O vereador Pedro Ruas (PSOL) disse que a melhor forma de se resolver a questão da Carris é através do debate e disse também que quando se fala de trabalhadores afastados da Carris, esses são de responsabilidade da Previdência Social e não dão gastos à prefeitura. “Uma empresa pública não serve para dar lucro, por isso esse pensamento é falso. Ela serve para prestar um bom serviço”, esclareceu.

Ruas ressaltou que há denúncias de que há problemas graves de despesas que não deveriam ocorrer e isso deve ser solucionado. “O que vemos aqui são argumentos para se entregar um patrimônio de quase 150 anos para a iniciativa privada”, ressaltou.

Airto Ferronato (PSB) enfatizou que nenhum gestor até hoje teve experiência sobre o transporte público e disse que acompanha a remuneração da alta administração das empresas privadas e comparou o que se paga no serviço público.

“Concordo que há problema de gestão histórica e entendo que só teremos uma Carris sólida quando houver uma modificação de gestão qualificada”. E pediu ao prefeito Sebastião Melo que o Executivo faça um debate maior sobre o sistema de transporte público da capital.

A vereadora Laura Sito (PT) entende que argumentos frágeis e liberais são usados no debate para justificar que a Carris é deficitária e diz que isso é um erro. “Uma empresa não dar lucro, não é motivo para ser privatizada. Ela garante um equilíbrio da mobilidade urbana na cidade. A empresa é referência, inclusive no território nacional”, afirmou.

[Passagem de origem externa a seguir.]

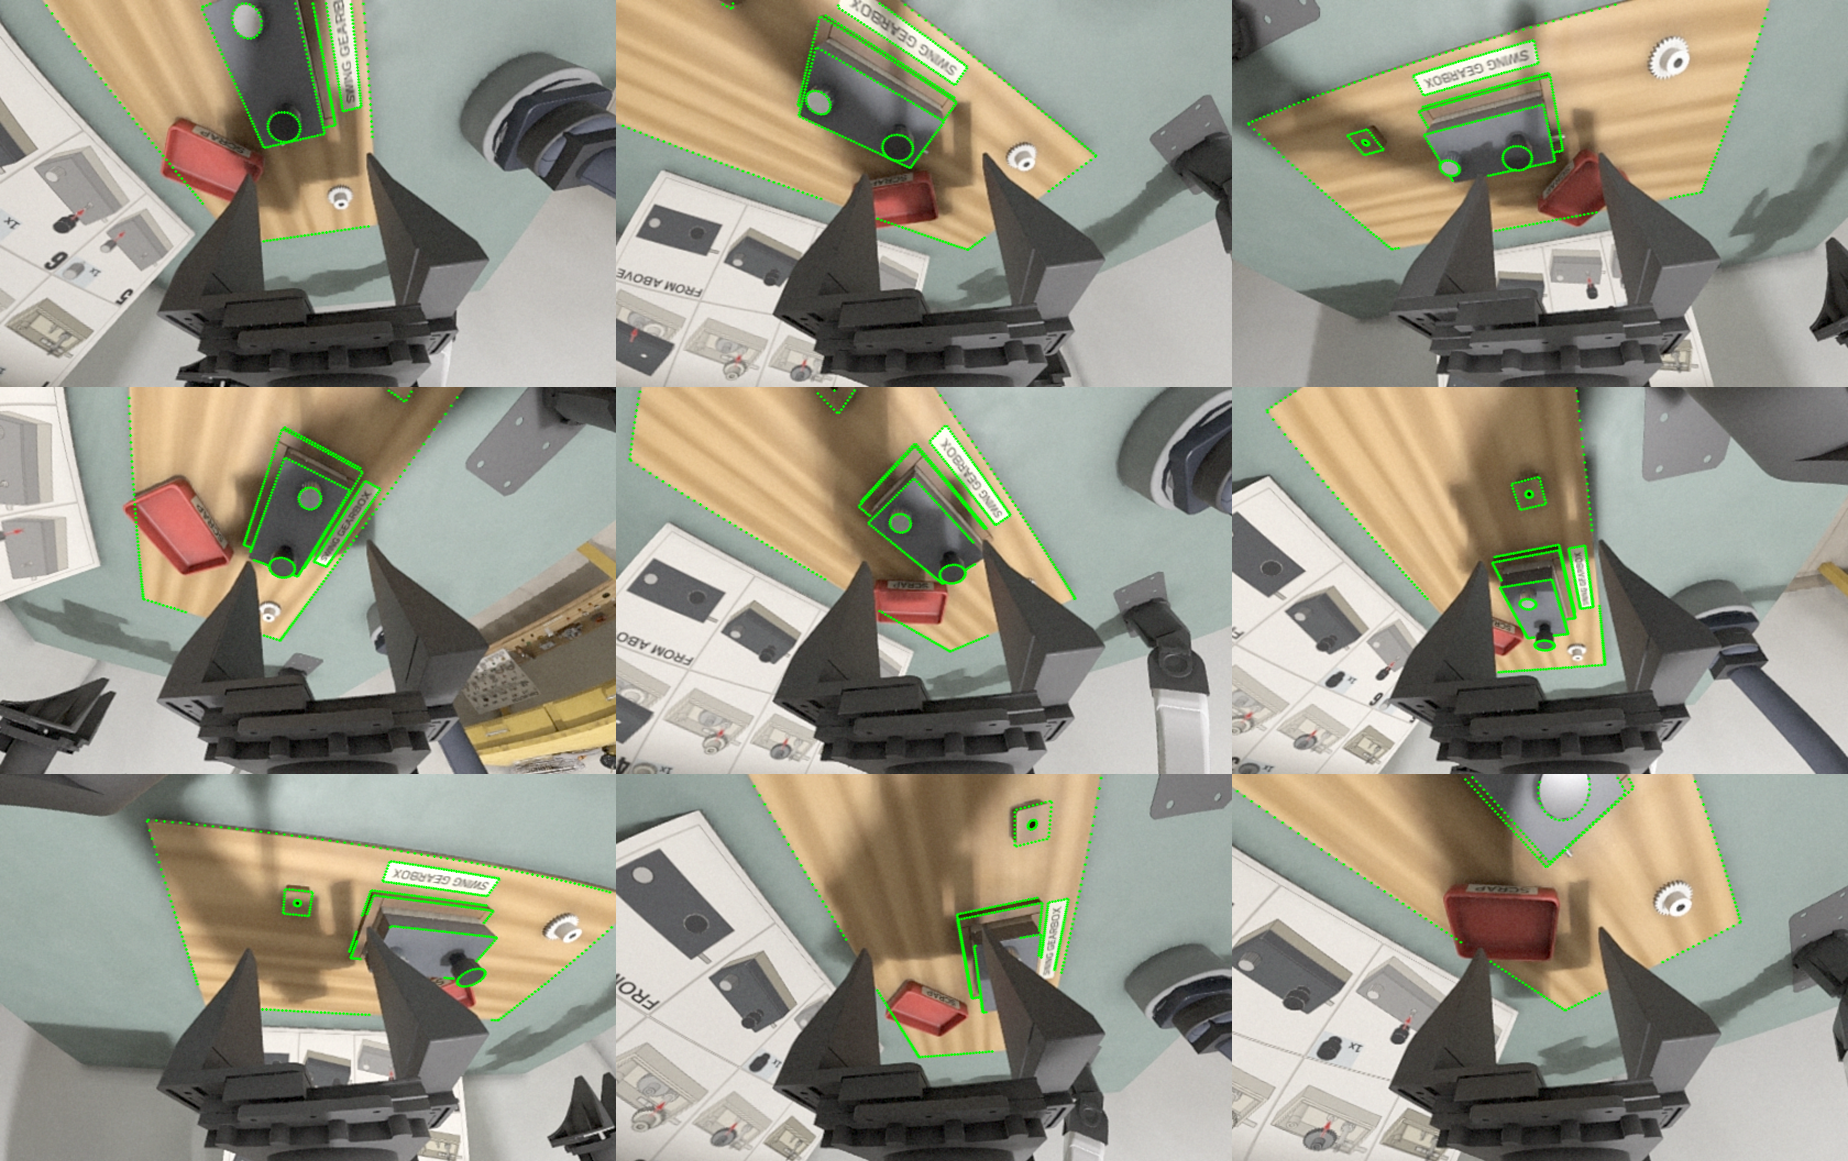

Giovani e Coletivo (PCdoB) falou que o prefeito Melo venceu as eleições porque disse que não aceitava o debate ideológico. “Sabemos que o transporte público é algo constitucional e esse projeto, apresentado pelo Executivo, é sim ideológico”. E indagou: “será que a população não merece ter uma empresa pública que regule o sistema de transporte? O patrimônio é algo fundamental, principalmente nos tempos difíceis que vivemos atualmente”, concluiu Giovani.

Já o vereador Idenir Cecchim (MDB) falou que o governo municipal está cumprindo o que prometeu na campanha eleitoral e disse que iria fazer. Cecchim entende que "a situação da Carris é financeiramente pior que se imaginava e o governo tem a obrigação de tomar providências, e uma delas foi encaminhar o projeto para ser discutido pelos vereadores".

Jessé Sangalli (Cidadania) afirmou que o tema é desafiador e que sabe da dificuldade dos trabalhadores, pois têm amigos que trabalham na Carris e que manifestam suas preocupações. “A intenção da prefeitura é permitir uma realocação para que sejam absorvidos pelo mercado de trabalho todos os trabalhadores e a privatização não é algo imediato, permite inclusive que quem está para se aposentar possa fazê-lo de forma adequada”.

Sangalli relatou que em seu mandato tem procurado apresentar ao Executivo, alternativas para que os funcionários possam continuar trabalhando sem serem onerados.

De acordo com o vereador Hamilton Sossmeier (PTB) é necessário um novo estudo para reerguer a Carris ou desestatizá-la. “Temos que reavaliar se a empresa não dá mais lucro, pelo contrário onera os cofres públicos, então concordo com o Executivo e apoio ao projeto debatido”.

Juan Savedra (Novo) disse que as pessoas querem serviço de qualidade e que passageiro é cliente, e não um número. O vereador entende que o sistema de mobilidade urbana está colapsado e vai continuar assim, se nada for feito.

“A Carris encareceu e o repasse de recursos tira investimentos de outras áreas que poderia melhorar a vida das pessoas. O município não tem o dever de manter administrativamente o transporte coletivo e a população não merece continuar pagando os custos da Carris”, finalizou.